The month of December finds me busily trying to read over 200 YA Speculative Fiction books for the 2013 Cybils (which are awesome).  I had read a lot of the nominated books, but not all.  So now I am happily playing catch up.  Today I present mini reviews on two books that have a plague theme: A Matter of Days by Amber Kizer and Reboot by Amy Tintera.  As you know, I love a good epidemic: see Epidemics list 1 and list 2.

First up: Reboot by Amy Tintera
Tagline: 5 years ago, I died. 178 minutes later, I woke up.

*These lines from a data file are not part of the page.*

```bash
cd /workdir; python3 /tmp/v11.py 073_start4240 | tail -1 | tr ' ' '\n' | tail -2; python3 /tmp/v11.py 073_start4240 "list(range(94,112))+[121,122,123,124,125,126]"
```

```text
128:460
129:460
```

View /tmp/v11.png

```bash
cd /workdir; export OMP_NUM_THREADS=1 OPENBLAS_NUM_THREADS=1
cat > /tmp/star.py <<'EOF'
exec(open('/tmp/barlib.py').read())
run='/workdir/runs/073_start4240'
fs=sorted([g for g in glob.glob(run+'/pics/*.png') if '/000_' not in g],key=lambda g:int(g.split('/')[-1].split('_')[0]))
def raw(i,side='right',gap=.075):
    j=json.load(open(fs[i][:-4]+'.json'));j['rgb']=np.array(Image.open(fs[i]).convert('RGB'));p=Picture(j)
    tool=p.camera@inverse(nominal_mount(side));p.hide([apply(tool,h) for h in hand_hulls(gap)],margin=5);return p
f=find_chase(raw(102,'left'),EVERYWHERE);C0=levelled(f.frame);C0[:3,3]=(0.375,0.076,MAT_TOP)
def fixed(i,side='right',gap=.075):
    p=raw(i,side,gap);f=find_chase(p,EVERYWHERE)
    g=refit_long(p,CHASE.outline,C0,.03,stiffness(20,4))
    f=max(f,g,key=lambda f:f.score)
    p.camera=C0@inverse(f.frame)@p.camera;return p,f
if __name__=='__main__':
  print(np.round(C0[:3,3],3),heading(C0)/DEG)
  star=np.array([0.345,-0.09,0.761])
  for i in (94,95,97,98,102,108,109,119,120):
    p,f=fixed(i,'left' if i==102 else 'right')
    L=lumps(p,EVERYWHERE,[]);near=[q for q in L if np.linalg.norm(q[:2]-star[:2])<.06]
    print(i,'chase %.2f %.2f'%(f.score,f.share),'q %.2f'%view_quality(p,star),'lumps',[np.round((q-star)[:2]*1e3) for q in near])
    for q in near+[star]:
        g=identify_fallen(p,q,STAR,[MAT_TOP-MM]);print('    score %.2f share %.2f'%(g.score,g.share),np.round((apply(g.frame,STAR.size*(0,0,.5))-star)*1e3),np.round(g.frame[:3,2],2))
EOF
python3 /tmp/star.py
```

First of all, this is technically a zombie novel.  Why did you not tell me this people?  You know I love a good zombie novel.  A plague causes people to die and then they wake up later “different”.  Not traditional zombie, because they can talk and think, but with varying degrees of emotion.  The longer you are dead, the less emotion you seem to have.  Reboots are a threat to the population, so they are rounded up by the government (it’s always the government) where they are “employed” as soldiers sent out to track down other reboots and criminals.  So you have your dystopian element happening here.

Wren 178 is so named because it took her 178 minutes to reboot after death.  She is considered a machine, the go to reboot for dangerous assignments.  Lower numbers have more emotions, and 178 is the highest number there is in the reboot dorm.  But soon everything she thought she knew about herself, about the reboots, and about the world in which she lives is tested when she meets and agrees to train Callum 22 and she is given a secret assignment that goes terribly wrong.

I liked and highly recommend this book.  I thought it was an interesting twist on the zombie novel and can be used as a springboard discussion starter on human rights, understanding those that are different from us, and the role of government in society.   This book can really spark a lot of science and ethics discussions.  There is a lot of good stuff in there in terms of character arcs and emotional growth, action for those wanting a little action, and a little romance for those who want that as well.  Pair this with Blackout by Robison Wells and The Hunger Games by Suzanne Collins for a great discussion about government.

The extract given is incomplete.